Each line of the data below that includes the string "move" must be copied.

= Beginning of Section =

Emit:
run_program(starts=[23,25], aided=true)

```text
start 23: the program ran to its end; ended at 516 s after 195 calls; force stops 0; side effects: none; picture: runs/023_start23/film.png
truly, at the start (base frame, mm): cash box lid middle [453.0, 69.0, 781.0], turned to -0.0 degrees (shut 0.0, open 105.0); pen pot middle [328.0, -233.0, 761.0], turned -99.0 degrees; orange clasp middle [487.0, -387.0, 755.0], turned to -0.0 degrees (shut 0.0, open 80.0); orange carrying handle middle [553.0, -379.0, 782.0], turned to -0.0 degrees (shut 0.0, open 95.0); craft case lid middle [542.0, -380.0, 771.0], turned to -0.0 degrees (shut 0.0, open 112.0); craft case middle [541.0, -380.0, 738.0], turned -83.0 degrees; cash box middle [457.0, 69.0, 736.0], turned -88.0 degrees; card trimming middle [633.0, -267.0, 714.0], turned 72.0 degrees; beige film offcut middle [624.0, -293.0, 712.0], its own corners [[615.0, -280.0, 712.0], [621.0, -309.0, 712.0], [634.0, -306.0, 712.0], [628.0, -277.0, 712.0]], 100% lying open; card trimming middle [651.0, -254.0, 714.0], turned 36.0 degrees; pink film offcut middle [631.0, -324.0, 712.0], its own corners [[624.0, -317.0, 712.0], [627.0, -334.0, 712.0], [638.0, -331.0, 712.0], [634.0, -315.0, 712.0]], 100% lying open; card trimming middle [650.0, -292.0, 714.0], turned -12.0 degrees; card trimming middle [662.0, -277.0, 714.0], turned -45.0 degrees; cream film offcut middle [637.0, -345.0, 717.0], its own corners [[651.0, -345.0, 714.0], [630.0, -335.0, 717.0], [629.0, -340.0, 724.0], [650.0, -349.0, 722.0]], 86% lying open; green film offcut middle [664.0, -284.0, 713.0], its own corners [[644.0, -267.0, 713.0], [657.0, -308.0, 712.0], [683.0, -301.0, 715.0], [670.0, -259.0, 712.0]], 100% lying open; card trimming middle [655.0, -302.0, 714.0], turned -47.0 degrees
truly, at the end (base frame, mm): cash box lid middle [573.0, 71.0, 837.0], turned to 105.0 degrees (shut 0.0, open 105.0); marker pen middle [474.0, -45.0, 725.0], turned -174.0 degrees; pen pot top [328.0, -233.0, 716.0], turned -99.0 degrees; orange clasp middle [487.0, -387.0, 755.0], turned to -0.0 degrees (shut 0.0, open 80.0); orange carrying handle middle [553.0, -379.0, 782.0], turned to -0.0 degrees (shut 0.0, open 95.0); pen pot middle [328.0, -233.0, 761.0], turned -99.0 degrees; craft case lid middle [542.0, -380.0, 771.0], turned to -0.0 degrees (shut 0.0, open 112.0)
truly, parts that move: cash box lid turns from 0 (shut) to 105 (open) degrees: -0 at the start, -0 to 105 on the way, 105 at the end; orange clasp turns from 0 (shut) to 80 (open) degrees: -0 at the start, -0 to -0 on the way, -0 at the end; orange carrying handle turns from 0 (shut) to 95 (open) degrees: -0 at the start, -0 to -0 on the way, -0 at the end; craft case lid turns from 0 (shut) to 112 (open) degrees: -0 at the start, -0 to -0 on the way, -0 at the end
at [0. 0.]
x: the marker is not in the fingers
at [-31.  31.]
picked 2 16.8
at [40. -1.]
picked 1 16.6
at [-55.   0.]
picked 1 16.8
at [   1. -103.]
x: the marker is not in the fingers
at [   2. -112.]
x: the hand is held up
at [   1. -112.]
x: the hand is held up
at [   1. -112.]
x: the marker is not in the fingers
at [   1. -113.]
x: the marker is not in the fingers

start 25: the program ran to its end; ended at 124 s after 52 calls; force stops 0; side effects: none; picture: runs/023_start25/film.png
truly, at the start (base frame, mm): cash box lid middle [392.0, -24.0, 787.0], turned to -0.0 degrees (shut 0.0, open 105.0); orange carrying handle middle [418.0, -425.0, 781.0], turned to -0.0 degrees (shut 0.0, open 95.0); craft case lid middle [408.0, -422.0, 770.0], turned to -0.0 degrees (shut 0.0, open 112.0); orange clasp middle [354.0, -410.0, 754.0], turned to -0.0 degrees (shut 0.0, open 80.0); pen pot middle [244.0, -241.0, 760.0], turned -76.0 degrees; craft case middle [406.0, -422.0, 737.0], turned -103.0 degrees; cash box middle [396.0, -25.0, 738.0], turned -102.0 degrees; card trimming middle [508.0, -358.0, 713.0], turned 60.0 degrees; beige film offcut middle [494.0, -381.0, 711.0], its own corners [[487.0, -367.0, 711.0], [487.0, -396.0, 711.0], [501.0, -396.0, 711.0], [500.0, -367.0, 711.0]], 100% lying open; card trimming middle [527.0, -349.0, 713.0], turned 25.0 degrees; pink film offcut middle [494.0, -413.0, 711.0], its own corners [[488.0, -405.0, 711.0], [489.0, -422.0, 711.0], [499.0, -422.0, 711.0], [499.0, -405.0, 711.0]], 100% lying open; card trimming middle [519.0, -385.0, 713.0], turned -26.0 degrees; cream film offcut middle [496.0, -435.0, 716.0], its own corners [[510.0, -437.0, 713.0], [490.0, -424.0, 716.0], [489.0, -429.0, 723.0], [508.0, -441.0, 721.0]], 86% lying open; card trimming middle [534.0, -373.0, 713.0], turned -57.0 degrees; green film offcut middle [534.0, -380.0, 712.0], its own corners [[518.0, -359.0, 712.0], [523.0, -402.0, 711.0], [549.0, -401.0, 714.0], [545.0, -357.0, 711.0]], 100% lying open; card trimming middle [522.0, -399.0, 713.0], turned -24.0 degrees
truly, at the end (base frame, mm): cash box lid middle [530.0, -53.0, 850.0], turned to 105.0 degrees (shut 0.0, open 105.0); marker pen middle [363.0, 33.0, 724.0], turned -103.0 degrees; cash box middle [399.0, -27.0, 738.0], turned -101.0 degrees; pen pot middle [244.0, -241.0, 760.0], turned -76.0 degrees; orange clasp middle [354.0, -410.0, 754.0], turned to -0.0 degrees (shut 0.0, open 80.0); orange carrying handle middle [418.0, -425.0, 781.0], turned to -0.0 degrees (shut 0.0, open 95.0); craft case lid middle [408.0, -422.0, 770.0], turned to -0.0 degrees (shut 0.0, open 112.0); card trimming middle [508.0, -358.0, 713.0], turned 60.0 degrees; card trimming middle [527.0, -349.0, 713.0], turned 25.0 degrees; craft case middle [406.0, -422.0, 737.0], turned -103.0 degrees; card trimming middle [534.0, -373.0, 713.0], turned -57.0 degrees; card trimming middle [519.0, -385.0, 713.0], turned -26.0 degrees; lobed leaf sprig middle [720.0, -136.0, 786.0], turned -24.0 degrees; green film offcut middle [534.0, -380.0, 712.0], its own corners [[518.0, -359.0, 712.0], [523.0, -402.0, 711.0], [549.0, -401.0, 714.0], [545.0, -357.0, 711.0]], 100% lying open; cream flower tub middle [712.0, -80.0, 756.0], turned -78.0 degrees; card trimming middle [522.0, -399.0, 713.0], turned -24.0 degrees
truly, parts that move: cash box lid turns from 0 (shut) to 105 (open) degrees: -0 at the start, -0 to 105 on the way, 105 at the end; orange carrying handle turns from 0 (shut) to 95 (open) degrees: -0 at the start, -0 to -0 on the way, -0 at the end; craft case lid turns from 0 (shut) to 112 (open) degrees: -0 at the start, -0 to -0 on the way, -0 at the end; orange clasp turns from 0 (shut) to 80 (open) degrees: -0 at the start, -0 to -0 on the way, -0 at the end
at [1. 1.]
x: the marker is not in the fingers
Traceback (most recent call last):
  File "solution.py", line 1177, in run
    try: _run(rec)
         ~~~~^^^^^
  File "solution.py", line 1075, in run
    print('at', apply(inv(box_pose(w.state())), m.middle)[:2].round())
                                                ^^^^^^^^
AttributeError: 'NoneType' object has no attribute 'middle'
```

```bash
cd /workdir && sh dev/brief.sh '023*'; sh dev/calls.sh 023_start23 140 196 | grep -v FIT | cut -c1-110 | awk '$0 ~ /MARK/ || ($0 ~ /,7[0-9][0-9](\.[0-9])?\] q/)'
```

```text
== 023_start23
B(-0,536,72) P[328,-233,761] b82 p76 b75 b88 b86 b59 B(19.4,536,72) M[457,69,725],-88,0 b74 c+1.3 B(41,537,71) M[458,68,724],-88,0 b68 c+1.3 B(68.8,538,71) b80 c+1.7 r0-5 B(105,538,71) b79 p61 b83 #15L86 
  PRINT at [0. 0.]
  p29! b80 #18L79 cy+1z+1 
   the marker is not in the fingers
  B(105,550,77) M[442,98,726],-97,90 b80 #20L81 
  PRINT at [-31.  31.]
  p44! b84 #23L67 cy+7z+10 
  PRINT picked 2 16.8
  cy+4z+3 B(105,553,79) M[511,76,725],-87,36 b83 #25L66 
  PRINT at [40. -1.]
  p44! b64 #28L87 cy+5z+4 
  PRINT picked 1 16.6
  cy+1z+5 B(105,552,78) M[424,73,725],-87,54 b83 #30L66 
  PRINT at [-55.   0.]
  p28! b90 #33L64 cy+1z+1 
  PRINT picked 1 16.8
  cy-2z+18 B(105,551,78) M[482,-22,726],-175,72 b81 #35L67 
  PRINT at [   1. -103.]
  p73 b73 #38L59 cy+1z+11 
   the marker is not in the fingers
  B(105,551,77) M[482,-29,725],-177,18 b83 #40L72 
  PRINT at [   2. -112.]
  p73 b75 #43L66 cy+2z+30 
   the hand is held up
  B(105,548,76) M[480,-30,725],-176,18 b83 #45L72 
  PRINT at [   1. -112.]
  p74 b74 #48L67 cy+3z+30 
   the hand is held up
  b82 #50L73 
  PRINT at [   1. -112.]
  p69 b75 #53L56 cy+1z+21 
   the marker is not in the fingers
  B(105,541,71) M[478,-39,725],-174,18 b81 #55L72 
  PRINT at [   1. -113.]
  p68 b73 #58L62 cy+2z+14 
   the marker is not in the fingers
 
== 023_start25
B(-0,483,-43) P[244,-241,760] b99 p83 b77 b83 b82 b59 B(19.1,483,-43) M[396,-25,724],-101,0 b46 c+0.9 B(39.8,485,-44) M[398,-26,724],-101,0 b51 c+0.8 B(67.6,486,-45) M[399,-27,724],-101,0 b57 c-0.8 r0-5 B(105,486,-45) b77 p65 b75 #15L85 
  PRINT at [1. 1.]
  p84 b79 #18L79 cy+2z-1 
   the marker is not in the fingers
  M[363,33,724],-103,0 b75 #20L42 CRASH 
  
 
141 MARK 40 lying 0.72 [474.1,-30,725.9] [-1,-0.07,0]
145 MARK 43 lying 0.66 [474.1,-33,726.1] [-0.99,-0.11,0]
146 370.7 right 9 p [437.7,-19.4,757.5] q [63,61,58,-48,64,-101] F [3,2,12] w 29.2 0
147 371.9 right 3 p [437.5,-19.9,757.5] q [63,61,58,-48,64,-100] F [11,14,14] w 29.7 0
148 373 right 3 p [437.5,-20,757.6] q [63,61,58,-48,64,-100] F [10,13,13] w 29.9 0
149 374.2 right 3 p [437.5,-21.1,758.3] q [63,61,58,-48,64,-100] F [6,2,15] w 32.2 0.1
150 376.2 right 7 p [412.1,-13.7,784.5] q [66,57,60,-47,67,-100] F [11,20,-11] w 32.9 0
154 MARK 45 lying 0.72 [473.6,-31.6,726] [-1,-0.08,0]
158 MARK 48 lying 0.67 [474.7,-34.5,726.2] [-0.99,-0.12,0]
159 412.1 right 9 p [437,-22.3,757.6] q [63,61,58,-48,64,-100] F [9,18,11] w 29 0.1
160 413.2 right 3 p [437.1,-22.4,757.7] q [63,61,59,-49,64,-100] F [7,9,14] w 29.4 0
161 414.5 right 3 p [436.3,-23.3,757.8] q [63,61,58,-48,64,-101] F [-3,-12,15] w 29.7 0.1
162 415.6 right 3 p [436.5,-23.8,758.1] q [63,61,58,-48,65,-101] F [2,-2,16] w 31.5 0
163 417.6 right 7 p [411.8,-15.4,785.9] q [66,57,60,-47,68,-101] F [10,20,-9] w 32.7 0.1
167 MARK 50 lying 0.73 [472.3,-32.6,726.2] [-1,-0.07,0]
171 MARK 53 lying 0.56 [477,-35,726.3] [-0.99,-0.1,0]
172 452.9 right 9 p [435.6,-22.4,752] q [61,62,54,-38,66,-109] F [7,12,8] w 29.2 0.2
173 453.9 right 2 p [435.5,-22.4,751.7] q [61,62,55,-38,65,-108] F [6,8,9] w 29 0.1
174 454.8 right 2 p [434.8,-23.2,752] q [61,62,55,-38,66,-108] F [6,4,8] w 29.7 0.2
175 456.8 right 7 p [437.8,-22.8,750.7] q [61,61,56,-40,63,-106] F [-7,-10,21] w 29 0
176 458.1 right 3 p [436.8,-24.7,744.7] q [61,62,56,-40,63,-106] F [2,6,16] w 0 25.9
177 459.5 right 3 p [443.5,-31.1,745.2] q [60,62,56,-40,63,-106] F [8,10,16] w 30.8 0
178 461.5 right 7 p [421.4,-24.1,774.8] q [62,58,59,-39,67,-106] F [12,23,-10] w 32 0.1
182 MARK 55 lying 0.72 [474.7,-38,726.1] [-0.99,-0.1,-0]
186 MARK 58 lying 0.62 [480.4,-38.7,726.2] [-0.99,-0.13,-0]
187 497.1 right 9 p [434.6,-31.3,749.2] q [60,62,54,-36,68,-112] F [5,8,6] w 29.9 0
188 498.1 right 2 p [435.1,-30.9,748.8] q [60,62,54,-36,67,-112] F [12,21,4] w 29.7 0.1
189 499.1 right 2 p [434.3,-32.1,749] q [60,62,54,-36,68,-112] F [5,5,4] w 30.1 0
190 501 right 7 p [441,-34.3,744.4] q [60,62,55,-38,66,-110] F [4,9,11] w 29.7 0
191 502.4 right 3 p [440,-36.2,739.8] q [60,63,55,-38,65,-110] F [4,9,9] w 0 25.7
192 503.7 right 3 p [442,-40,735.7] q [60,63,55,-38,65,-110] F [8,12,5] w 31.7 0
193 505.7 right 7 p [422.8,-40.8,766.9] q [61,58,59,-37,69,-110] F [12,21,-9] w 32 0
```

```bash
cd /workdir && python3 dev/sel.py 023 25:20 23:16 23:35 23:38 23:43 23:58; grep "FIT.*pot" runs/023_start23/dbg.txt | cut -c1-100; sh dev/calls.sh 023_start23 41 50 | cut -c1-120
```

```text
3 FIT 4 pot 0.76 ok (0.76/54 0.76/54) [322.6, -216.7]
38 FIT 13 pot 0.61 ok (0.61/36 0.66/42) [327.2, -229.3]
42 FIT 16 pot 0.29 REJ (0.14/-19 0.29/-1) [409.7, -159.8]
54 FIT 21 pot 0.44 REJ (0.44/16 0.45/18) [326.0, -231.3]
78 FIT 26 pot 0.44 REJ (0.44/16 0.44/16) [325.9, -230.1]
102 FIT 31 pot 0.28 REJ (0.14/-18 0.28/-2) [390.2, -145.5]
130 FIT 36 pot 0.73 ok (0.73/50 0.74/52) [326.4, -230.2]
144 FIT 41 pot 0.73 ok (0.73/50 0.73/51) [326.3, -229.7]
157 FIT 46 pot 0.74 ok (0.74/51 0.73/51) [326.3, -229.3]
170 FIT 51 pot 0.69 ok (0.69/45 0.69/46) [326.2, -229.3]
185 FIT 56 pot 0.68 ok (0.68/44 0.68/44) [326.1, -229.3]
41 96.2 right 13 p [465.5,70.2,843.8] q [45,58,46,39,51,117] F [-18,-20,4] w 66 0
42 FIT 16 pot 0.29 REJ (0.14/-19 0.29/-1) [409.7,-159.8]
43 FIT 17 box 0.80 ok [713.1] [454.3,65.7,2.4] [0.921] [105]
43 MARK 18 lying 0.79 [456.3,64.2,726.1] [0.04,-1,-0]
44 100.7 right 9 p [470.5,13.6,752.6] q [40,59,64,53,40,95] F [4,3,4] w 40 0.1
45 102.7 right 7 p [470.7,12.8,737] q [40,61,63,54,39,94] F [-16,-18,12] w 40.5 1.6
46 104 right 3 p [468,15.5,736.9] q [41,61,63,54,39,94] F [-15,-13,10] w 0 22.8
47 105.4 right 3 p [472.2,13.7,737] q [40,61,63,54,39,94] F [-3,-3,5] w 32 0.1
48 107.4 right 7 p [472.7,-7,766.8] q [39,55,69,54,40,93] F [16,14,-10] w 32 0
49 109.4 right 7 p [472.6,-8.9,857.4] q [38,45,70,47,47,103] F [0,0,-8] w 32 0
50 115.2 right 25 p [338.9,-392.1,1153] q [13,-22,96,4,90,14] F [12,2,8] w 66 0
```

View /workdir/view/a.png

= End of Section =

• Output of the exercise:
truly, parts that move: cash box lid turns from 0 (shut) to 105 (open) degrees: -0 at the start, -0 to 105 on the way, 105 at the end; orange clasp turns from 0 (shut) to 80 (open) degrees: -0 at the start, -0 to -0 on the way, -0 at the end; orange carrying handle turns from 0 (shut) to 95 (open) degrees: -0 at the start, -0 to -0 on the way, -0 at the end; craft case lid turns from 0 (shut) to 112 (open) degrees: -0 at the start, -0 to -0 on the way, -0 at the end
truly, parts that move: cash box lid turns from 0 (shut) to 105 (open) degrees: -0 at the start, -0 to 105 on the way, 105 at the end; orange carrying handle turns from 0 (shut) to 95 (open) degrees: -0 at the start, -0 to -0 on the way, -0 at the end; craft case lid turns from 0 (shut) to 112 (open) degrees: -0 at the start, -0 to -0 on the way, -0 at the end; orange clasp turns from 0 (shut) to 80 (open) degrees: -0 at the start, -0 to -0 on the way, -0 at the end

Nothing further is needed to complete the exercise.